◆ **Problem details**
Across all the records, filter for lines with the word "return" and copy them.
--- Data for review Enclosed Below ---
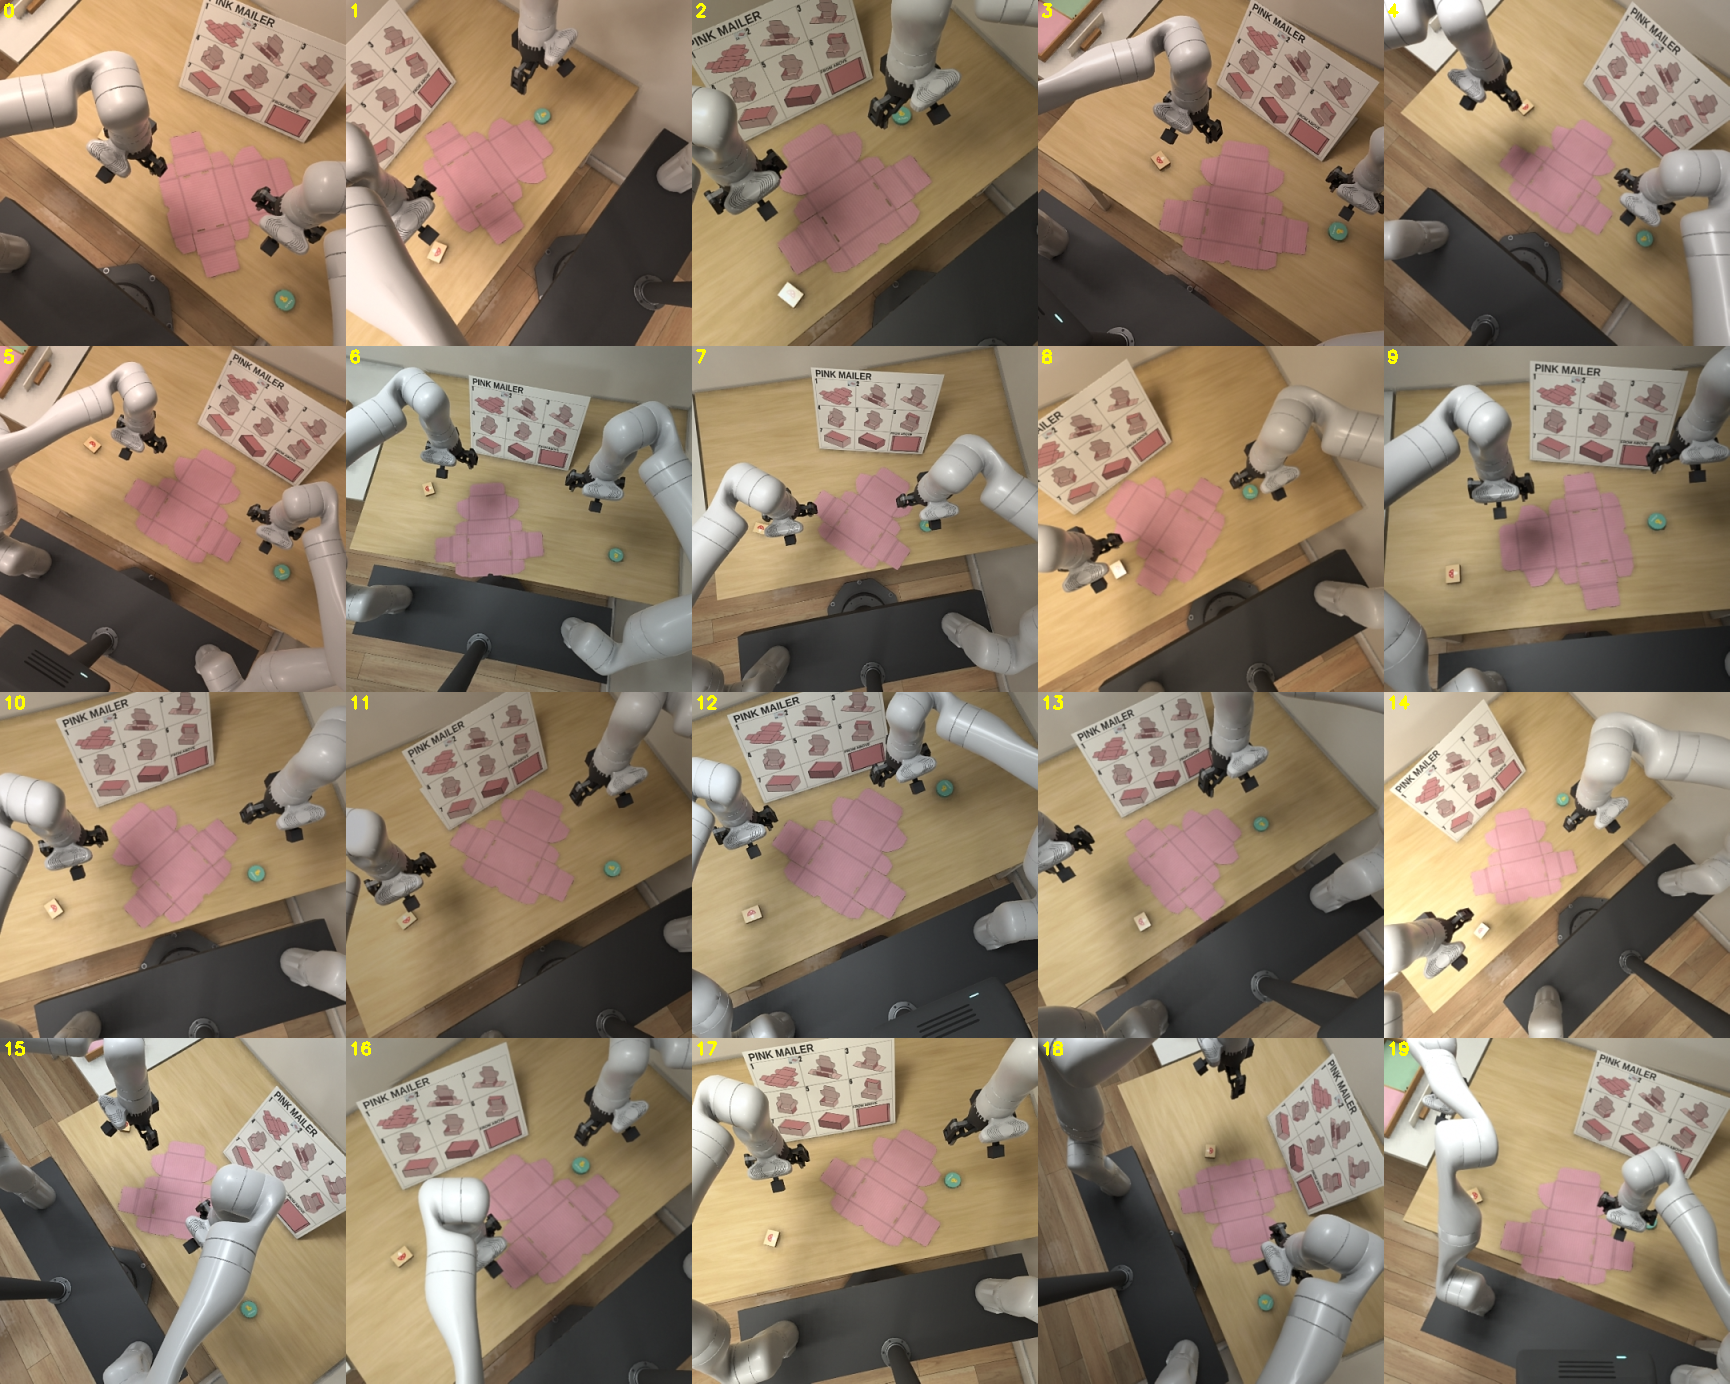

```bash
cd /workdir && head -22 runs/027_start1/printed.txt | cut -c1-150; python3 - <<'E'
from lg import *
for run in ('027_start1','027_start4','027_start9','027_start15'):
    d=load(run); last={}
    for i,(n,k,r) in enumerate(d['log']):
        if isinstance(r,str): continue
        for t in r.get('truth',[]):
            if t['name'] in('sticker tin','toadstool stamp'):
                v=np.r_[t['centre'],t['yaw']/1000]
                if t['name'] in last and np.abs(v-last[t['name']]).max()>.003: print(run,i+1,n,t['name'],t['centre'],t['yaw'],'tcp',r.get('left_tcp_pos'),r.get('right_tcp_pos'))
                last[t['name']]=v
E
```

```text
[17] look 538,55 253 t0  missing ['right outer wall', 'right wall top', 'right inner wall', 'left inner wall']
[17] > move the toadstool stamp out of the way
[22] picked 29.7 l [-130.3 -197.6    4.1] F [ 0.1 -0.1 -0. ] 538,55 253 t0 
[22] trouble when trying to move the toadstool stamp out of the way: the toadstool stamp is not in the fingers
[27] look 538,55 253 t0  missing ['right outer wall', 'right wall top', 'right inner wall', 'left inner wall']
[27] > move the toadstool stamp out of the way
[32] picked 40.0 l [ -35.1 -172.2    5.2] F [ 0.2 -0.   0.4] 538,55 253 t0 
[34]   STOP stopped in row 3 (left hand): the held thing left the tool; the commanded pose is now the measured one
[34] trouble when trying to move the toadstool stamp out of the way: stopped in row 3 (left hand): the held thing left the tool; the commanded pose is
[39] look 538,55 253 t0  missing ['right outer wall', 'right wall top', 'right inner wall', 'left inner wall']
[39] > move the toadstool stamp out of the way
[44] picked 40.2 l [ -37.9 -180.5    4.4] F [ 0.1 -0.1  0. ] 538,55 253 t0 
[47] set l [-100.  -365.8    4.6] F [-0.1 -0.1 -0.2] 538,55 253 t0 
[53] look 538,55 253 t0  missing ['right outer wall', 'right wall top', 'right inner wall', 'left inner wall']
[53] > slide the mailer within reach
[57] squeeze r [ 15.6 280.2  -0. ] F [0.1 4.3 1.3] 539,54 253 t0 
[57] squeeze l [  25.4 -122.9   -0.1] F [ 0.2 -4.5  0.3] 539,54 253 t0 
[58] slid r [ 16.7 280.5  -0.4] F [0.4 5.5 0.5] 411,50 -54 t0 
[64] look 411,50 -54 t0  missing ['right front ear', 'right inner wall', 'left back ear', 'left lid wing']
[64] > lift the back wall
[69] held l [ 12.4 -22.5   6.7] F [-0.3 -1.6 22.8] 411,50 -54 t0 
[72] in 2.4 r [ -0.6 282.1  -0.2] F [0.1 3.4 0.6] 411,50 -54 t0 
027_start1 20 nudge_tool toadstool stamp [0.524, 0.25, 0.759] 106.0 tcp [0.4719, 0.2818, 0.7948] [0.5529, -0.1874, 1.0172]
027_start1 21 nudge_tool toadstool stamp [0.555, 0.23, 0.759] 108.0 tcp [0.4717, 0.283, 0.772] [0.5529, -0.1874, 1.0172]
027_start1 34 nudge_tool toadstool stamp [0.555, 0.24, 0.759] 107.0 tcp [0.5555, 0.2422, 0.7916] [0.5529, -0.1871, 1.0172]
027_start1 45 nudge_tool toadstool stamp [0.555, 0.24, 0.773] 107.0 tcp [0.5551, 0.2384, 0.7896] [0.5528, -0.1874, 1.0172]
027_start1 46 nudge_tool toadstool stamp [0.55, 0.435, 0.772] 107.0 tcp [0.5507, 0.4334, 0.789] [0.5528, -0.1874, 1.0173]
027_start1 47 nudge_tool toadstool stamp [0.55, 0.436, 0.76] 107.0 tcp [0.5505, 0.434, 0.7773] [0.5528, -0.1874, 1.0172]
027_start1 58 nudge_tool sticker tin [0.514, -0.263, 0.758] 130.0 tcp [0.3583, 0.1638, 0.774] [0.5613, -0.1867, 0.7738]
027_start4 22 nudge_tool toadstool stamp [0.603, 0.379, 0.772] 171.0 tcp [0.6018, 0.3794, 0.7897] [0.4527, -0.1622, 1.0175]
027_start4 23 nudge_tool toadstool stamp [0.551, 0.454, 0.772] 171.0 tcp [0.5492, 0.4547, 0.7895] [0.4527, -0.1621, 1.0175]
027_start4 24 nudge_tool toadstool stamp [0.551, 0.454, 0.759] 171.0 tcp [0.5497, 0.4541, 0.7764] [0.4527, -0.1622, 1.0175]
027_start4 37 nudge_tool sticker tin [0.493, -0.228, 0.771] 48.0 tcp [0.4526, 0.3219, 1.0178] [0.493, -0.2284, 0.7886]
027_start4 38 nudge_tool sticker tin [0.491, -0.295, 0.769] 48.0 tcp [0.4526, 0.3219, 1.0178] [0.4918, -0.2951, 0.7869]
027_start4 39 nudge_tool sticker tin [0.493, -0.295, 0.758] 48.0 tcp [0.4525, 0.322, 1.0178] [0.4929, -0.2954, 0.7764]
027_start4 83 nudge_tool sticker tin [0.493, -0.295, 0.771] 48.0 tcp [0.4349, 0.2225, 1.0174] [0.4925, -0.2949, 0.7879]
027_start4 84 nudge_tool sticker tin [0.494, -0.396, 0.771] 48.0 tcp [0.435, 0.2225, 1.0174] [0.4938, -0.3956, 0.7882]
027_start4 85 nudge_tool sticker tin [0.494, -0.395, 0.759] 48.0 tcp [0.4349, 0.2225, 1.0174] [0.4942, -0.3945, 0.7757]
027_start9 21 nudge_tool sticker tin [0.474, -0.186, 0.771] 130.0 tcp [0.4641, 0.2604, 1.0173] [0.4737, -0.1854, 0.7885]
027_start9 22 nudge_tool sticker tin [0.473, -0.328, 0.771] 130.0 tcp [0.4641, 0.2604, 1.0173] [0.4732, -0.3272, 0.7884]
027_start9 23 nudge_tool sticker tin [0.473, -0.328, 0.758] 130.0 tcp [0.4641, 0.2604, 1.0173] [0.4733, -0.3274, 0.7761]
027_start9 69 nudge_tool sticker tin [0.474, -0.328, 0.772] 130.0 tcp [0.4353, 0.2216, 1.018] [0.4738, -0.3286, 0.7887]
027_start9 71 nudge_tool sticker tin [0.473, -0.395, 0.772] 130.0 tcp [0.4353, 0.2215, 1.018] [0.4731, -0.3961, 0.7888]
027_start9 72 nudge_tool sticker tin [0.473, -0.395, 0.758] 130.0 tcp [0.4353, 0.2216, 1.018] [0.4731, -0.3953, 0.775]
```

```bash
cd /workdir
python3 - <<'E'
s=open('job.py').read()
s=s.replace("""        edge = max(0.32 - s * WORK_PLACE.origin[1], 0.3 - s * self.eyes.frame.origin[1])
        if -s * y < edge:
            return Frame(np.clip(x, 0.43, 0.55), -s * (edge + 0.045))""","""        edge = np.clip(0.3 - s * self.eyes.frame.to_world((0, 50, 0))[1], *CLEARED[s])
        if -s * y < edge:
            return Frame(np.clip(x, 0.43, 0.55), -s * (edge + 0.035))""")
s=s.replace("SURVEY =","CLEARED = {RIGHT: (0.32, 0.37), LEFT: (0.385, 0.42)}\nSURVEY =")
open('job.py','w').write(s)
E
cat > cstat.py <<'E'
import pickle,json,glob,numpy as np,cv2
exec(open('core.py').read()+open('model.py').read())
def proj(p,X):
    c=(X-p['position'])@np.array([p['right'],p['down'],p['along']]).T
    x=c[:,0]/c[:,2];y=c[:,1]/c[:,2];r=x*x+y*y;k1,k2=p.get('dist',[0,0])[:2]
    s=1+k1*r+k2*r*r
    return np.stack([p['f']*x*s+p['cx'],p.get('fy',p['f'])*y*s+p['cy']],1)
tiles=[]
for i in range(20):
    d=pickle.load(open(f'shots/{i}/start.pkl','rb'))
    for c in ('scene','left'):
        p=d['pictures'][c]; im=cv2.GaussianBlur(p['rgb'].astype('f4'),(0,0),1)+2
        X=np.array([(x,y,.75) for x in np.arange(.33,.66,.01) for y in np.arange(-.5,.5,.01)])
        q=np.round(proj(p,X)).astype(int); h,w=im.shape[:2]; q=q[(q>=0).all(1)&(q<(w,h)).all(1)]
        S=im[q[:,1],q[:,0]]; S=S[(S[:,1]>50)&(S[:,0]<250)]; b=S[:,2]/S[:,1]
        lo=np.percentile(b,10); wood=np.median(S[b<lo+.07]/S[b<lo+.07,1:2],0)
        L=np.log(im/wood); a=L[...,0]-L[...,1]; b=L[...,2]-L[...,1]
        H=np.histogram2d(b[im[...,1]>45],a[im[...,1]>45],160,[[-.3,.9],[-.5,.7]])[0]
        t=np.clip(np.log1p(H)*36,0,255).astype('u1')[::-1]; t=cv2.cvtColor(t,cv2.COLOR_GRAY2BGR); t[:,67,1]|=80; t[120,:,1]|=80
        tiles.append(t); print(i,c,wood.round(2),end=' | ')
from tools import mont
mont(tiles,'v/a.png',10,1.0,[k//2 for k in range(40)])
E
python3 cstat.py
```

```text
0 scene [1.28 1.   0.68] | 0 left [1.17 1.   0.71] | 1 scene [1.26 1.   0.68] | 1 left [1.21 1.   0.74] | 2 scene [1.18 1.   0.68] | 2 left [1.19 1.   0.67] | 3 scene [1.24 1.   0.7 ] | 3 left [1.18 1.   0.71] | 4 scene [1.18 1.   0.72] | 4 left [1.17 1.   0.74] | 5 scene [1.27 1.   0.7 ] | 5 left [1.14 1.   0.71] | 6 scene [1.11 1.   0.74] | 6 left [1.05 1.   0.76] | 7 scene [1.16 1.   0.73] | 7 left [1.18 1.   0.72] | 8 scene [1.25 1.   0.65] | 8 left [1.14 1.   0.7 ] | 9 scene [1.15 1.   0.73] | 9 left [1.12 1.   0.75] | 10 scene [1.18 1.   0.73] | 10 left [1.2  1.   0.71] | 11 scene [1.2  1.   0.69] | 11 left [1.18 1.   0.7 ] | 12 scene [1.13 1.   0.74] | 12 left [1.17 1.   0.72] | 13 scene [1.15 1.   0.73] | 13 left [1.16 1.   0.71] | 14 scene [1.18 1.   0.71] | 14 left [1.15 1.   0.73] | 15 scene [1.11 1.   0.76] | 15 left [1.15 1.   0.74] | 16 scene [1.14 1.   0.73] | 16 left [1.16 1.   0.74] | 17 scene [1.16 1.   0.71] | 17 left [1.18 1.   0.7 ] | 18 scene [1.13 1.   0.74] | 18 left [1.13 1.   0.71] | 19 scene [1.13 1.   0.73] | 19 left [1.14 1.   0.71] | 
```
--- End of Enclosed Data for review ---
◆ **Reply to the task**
            return Frame(np.clip(x, 0.43, 0.55), -s * (edge + 0.045))""","""        edge = np.clip(0.3 - s * self.eyes.frame.to_world((0, 50, 0))[1], *CLEARED[s])
            return Frame(np.clip(x, 0.43, 0.55), -s * (edge + 0.035))""")
    return np.stack([p['f']*x*s+p['cx'],p.get('fy',p['f'])*y*s+p['cy']],1)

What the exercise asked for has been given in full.